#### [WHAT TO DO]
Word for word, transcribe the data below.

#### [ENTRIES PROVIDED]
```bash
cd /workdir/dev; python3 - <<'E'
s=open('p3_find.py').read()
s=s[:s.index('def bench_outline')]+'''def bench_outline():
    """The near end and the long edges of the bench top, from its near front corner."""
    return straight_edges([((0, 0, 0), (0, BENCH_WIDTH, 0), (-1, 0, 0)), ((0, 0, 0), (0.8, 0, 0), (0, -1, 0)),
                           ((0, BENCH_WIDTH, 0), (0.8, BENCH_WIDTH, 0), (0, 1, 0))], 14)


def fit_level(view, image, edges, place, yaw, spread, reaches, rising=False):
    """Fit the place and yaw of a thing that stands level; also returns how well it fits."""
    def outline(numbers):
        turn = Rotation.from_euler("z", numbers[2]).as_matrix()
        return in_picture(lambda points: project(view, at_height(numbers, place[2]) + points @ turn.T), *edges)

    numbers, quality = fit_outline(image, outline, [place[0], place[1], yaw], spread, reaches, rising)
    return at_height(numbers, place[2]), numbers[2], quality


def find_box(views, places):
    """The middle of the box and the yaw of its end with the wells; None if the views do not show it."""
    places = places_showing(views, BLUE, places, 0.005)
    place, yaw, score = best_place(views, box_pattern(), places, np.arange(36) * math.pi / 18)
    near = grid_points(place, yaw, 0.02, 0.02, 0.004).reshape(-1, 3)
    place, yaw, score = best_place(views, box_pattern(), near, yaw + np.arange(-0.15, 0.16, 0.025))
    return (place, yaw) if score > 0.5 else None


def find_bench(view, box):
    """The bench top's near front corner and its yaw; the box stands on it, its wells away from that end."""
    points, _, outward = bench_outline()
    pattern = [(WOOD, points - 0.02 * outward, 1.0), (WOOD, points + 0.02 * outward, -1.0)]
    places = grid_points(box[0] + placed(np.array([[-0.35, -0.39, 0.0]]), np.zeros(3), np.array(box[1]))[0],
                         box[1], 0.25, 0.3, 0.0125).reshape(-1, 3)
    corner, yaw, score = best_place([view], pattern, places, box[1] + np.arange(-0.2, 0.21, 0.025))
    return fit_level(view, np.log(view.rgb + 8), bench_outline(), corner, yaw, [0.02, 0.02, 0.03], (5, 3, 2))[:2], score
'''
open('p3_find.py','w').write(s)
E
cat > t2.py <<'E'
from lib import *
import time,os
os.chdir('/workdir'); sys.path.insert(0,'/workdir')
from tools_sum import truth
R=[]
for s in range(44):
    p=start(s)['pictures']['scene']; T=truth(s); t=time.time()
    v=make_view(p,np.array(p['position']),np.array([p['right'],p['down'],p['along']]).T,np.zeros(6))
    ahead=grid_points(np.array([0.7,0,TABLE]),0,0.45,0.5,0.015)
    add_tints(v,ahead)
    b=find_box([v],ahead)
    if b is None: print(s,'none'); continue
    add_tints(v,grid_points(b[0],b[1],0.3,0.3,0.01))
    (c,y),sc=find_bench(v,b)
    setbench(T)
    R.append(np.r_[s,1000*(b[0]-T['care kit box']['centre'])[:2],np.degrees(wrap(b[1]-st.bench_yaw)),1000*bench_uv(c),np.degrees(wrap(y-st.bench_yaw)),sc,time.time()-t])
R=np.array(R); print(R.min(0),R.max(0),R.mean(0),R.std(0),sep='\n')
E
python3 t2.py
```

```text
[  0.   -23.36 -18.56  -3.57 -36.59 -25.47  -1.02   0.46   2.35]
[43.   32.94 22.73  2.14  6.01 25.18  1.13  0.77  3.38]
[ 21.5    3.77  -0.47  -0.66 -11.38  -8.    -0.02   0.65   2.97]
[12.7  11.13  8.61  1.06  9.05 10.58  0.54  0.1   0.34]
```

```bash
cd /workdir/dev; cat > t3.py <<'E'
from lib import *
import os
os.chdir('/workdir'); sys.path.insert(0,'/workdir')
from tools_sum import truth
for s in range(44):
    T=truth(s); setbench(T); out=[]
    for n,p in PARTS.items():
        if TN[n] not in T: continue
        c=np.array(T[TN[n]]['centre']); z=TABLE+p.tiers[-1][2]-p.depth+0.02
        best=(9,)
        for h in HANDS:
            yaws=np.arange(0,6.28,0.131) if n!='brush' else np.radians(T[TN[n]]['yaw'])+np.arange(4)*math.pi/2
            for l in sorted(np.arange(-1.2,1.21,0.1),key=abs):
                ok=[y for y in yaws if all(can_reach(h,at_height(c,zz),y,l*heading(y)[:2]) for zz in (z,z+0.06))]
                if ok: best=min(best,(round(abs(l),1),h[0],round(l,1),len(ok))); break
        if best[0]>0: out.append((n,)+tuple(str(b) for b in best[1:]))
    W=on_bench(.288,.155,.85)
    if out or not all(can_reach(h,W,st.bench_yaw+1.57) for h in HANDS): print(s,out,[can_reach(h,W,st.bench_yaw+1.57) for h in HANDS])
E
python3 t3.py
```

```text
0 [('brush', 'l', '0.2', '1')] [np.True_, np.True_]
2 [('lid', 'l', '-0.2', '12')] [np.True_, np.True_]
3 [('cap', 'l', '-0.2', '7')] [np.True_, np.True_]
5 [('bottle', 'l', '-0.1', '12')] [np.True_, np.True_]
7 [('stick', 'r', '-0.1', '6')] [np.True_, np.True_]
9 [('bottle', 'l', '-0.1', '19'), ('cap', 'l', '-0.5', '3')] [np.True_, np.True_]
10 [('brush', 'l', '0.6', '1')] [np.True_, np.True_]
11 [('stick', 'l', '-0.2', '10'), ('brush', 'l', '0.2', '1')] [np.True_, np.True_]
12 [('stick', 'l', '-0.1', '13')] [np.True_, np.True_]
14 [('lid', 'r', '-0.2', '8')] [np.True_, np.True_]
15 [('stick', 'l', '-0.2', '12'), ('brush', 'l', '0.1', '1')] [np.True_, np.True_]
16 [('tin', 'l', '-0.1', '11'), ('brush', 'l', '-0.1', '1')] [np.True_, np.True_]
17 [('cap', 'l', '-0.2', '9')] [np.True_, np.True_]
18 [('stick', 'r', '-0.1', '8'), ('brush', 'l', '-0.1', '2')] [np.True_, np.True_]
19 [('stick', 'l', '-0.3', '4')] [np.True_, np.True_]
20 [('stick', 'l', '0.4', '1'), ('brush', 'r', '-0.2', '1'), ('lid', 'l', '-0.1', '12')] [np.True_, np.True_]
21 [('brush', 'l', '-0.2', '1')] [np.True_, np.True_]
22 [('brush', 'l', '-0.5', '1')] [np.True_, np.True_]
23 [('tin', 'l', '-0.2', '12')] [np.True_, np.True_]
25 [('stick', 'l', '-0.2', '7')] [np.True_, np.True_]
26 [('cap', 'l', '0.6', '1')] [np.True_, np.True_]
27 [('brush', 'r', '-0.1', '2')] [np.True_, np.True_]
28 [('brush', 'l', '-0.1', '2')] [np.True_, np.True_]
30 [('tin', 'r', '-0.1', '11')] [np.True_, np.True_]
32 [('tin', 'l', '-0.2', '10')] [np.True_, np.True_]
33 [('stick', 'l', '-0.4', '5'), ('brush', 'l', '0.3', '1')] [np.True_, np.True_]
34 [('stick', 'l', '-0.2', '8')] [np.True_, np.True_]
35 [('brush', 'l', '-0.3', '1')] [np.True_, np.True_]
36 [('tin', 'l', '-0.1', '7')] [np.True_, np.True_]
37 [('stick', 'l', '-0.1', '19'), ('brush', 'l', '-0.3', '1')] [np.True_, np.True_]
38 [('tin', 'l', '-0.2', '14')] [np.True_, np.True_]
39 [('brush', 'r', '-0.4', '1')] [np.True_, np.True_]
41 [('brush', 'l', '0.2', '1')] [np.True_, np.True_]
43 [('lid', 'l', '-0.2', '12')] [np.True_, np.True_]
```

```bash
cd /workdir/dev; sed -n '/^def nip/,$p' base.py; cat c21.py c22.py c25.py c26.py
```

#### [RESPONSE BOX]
```bash
cd /workdir/dev; python3 - <<'E'
s=open('p3_find.py').read()
s=s[:s.index('def bench_outline')]+'''def bench_outline():
    """The near end and the long edges of the bench top, from its near front corner."""
    return straight_edges([((0, 0, 0), (0, BENCH_WIDTH, 0), (-1, 0, 0)), ((0, 0, 0), (0.8, 0, 0), (0, -1, 0)),
                           ((0, BENCH_WIDTH, 0), (0.8, BENCH_WIDTH, 0), (0, 1, 0))], 14)


def fit_level(view, image, edges, place, yaw, spread, reaches, rising=False):
    """Fit the place and yaw of a thing that stands level; also returns how well it fits."""
    def outline(numbers):
        turn = Rotation.from_euler("z", numbers[2]).as_matrix()
        return in_picture(lambda points: project(view, at_height(numbers, place[2]) + points @ turn.T), *edges)

    numbers, quality = fit_outline(image, outline, [place[0], place[1], yaw], spread, reaches, rising)
    return at_height(numbers, place[2]), numbers[2], quality


def find_box(views, places):
    """The middle of the box and the yaw of its end with the wells; None if the views do not show it."""
    places = places_showing(views, BLUE, places, 0.005)
    place, yaw, score = best_place(views, box_pattern(), places, np.arange(36) * math.pi / 18)
    near = grid_points(place, yaw, 0.02, 0.02, 0.004).reshape(-1, 3)
    place, yaw, score = best_place(views, box_pattern(), near, yaw + np.arange(-0.15, 0.16, 0.025))
    return (place, yaw) if score > 0.5 else None


def find_bench(view, box):
    """The bench top's near front corner and its yaw; the box stands on it, its wells away from that end."""
    points, _, outward = bench_outline()
    pattern = [(WOOD, points - 0.02 * outward, 1.0), (WOOD, points + 0.02 * outward, -1.0)]
    places = grid_points(box[0] + placed(np.array([[-0.35, -0.39, 0.0]]), np.zeros(3), np.array(box[1]))[0],
                         box[1], 0.25, 0.3, 0.0125).reshape(-1, 3)
    corner, yaw, score = best_place([view], pattern, places, box[1] + np.arange(-0.2, 0.21, 0.025))
    return fit_level(view, np.log(view.rgb + 8), bench_outline(), corner, yaw, [0.02, 0.02, 0.03], (5, 3, 2))[:2], score
'''
open('p3_find.py','w').write(s)
E
cat > t2.py <<'E'
from lib import *
import time,os
os.chdir('/workdir'); sys.path.insert(0,'/workdir')
from tools_sum import truth
R=[]
for s in range(44):
    p=start(s)['pictures']['scene']; T=truth(s); t=time.time()
    v=make_view(p,np.array(p['position']),np.array([p['right'],p['down'],p['along']]).T,np.zeros(6))
    ahead=grid_points(np.array([0.7,0,TABLE]),0,0.45,0.5,0.015)
    add_tints(v,ahead)
    b=find_box([v],ahead)
    if b is None: print(s,'none'); continue
    add_tints(v,grid_points(b[0],b[1],0.3,0.3,0.01))
    (c,y),sc=find_bench(v,b)
    setbench(T)
    R.append(np.r_[s,1000*(b[0]-T['care kit box']['centre'])[:2],np.degrees(wrap(b[1]-st.bench_yaw)),1000*bench_uv(c),np.degrees(wrap(y-st.bench_yaw)),sc,time.time()-t])
R=np.array(R); print(R.min(0),R.max(0),R.mean(0),R.std(0),sep='\n')
E
python3 t2.py
```

```text
[  0.   -23.36 -18.56  -3.57 -36.59 -25.47  -1.02   0.46   2.35]
[43.   32.94 22.73  2.14  6.01 25.18  1.13  0.77  3.38]
[ 21.5    3.77  -0.47  -0.66 -11.38  -8.    -0.02   0.65   2.97]
[12.7  11.13  8.61  1.06  9.05 10.58  0.54  0.1   0.34]
```

```bash
cd /workdir/dev; cat > t3.py <<'E'
from lib import *
import os
os.chdir('/workdir'); sys.path.insert(0,'/workdir')
from tools_sum import truth
for s in range(44):
    T=truth(s); setbench(T); out=[]
    for n,p in PARTS.items():
        if TN[n] not in T: continue
        c=np.array(T[TN[n]]['centre']); z=TABLE+p.tiers[-1][2]-p.depth+0.02
        best=(9,)
        for h in HANDS:
            yaws=np.arange(0,6.28,0.131) if n!='brush' else np.radians(T[TN[n]]['yaw'])+np.arange(4)*math.pi/2
            for l in sorted(np.arange(-1.2,1.21,0.1),key=abs):
                ok=[y for y in yaws if all(can_reach(h,at_height(c,zz),y,l*heading(y)[:2]) for zz in (z,z+0.06))]
                if ok: best=min(best,(round(abs(l),1),h[0],round(l,1),len(ok))); break
        if best[0]>0: out.append((n,)+tuple(str(b) for b in best[1:]))
    W=on_bench(.288,.155,.85)
    if out or not all(can_reach(h,W,st.bench_yaw+1.57) for h in HANDS): print(s,out,[can_reach(h,W,st.bench_yaw+1.57) for h in HANDS])
E
python3 t3.py
```

```text
0 [('brush', 'l', '0.2', '1')] [np.True_, np.True_]
2 [('lid', 'l', '-0.2', '12')] [np.True_, np.True_]
3 [('cap', 'l', '-0.2', '7')] [np.True_, np.True_]
5 [('bottle', 'l', '-0.1', '12')] [np.True_, np.True_]
7 [('stick', 'r', '-0.1', '6')] [np.True_, np.True_]
9 [('bottle', 'l', '-0.1', '19'), ('cap', 'l', '-0.5', '3')] [np.True_, np.True_]
10 [('brush', 'l', '0.6', '1')] [np.True_, np.True_]
11 [('stick', 'l', '-0.2', '10'), ('brush', 'l', '0.2', '1')] [np.True_, np.True_]
12 [('stick', 'l', '-0.1', '13')] [np.True_, np.True_]
14 [('lid', 'r', '-0.2', '8')] [np.True_, np.True_]
15 [('stick', 'l', '-0.2', '12'), ('brush', 'l', '0.1', '1')] [np.True_, np.True_]
16 [('tin', 'l', '-0.1', '11'), ('brush', 'l', '-0.1', '1')] [np.True_, np.True_]
17 [('cap', 'l', '-0.2', '9')] [np.True_, np.True_]
18 [('stick', 'r', '-0.1', '8'), ('brush', 'l', '-0.1', '2')] [np.True_, np.True_]
19 [('stick', 'l', '-0.3', '4')] [np.True_, np.True_]
20 [('stick', 'l', '0.4', '1'), ('brush', 'r', '-0.2', '1'), ('lid', 'l', '-0.1', '12')] [np.True_, np.True_]
21 [('brush', 'l', '-0.2', '1')] [np.True_, np.True_]
22 [('brush', 'l', '-0.5', '1')] [np.True_, np.True_]
23 [('tin', 'l', '-0.2', '12')] [np.True_, np.True_]
25 [('stick', 'l', '-0.2', '7')] [np.True_, np.True_]
26 [('cap', 'l', '0.6', '1')] [np.True_, np.True_]
27 [('brush', 'r', '-0.1', '2')] [np.True_, np.True_]
28 [('brush', 'l', '-0.1', '2')] [np.True_, np.True_]
30 [('tin', 'r', '-0.1', '11')] [np.True_, np.True_]
32 [('tin', 'l', '-0.2', '10')] [np.True_, np.True_]
33 [('stick', 'l', '-0.4', '5'), ('brush', 'l', '0.3', '1')] [np.True_, np.True_]
34 [('stick', 'l', '-0.2', '8')] [np.True_, np.True_]
35 [('brush', 'l', '-0.3', '1')] [np.True_, np.True_]
36 [('tin', 'l', '-0.1', '7')] [np.True_, np.True_]
37 [('stick', 'l', '-0.1', '19'), ('brush', 'l', '-0.3', '1')] [np.True_, np.True_]
38 [('tin', 'l', '-0.2', '14')] [np.True_, np.True_]
39 [('brush', 'r', '-0.4', '1')] [np.True_, np.True_]
41 [('brush', 'l', '0.2', '1')] [np.True_, np.True_]
43 [('lid', 'l', '-0.2', '12')] [np.True_, np.True_]
```

```bash
cd /workdir/dev; sed -n '/^def nip/,$p' base.py; cat c21.py c22.py c25.py c26.py
```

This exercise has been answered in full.